Print Edition: February 27, 2013

Bullying has been a hot topic of conversation in the last few months, but before the influx of anti-bullying campaigns that have swept the country, there was Pink Shirt Day .

Today, Wednesday February 27, UFV is participating in the awareness day as part of the sixth annual international anti-bullying campaign.

Pink t-shirts and wristbands have been on sale in the weeks leading up to the event and will be for sale in Alumni Hall until 4:00 p.m. as well as information and resources about bullying in post secondary institutions. Following that, Sheldon Kennedy will be speaking in B101 about his experiences with bullying while in the NHL.

There will also be a prize draw for anyone that has previously purchased Pink Shirt Day merchandise.

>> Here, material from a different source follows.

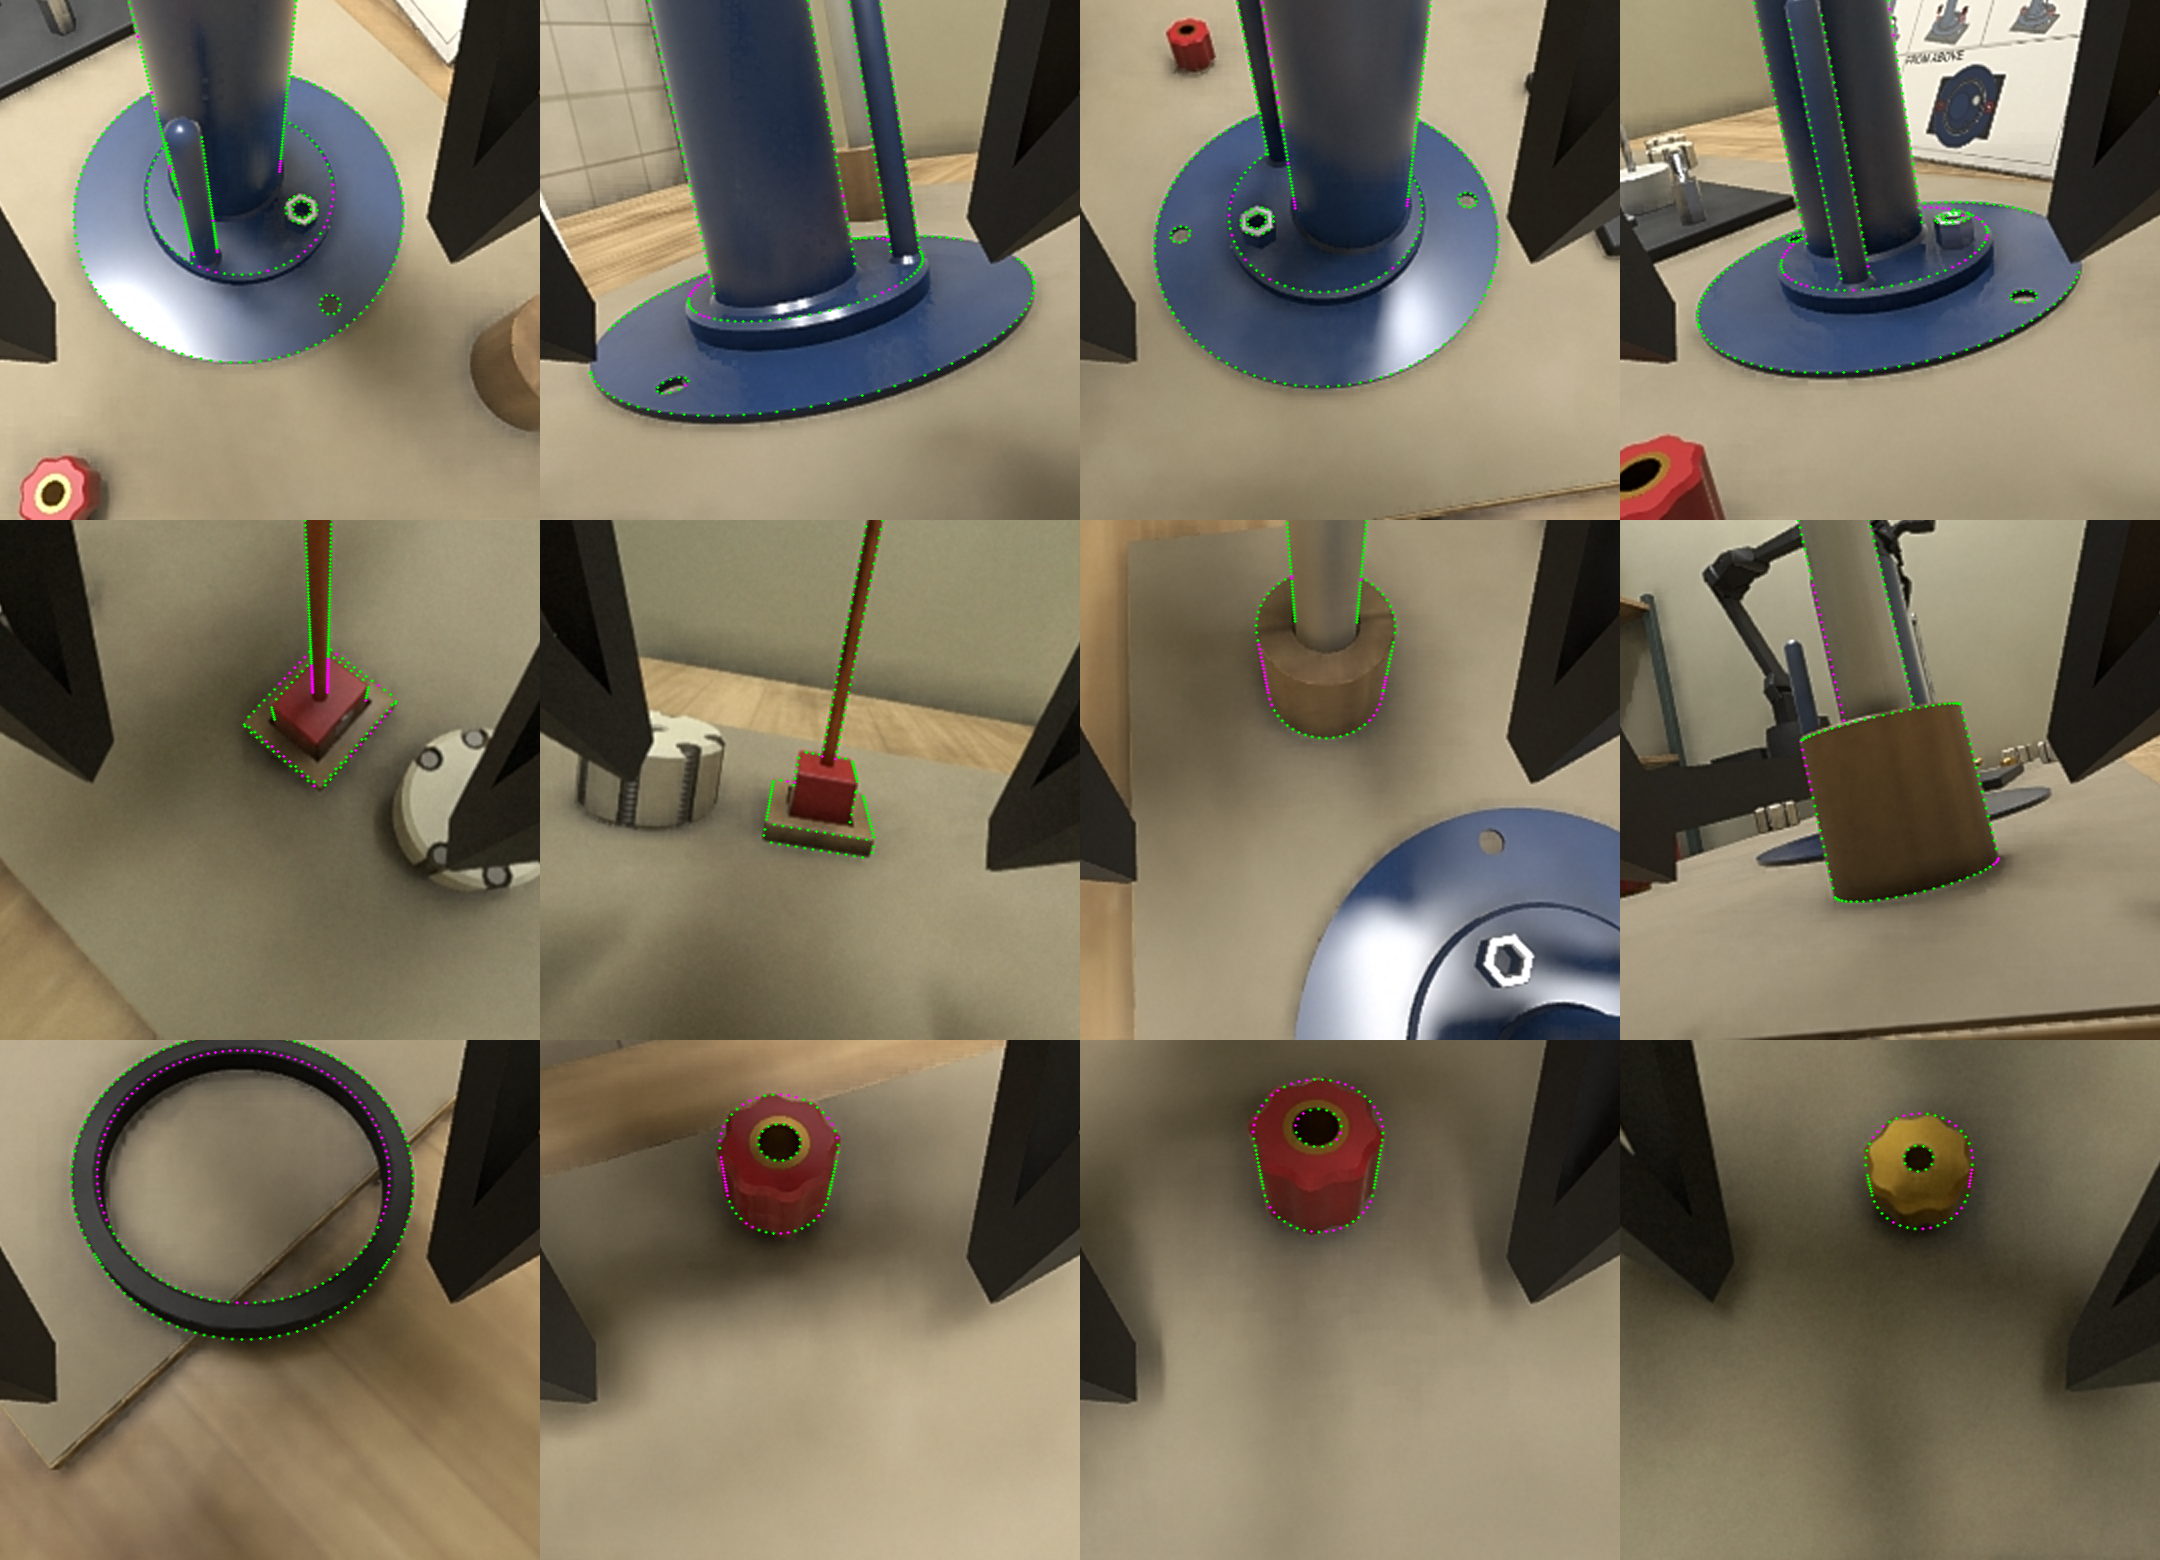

Third-year criminology students Brittany Leith and Amrita Jandu have coordinated the anti-bullying initiative on campus as part of their practicum with UFV’s Centre for Safe Schools and Communities.

Leith explained how pink has become the colour to represent the fight against bullying.

“It started with one male who wore a pink shirt to class one day and got bullied for wearing that colour,” she said. “It started off with one person and now involves thousands.”

Jandu and Leith decided to coordinate the event on UFV campus as a way to raise awareness about bullying in post-secondary institutions and the resources available to students. Jandu explained that, while their motivation comes from a personal place, bullying is something everyone has experienced.

“We both have been bullied in the past, so it was something that we were both really passionate about being a part of,” she said. “Everyone can relate to this idea. I think being bullied is a lot more common than not being bullied.”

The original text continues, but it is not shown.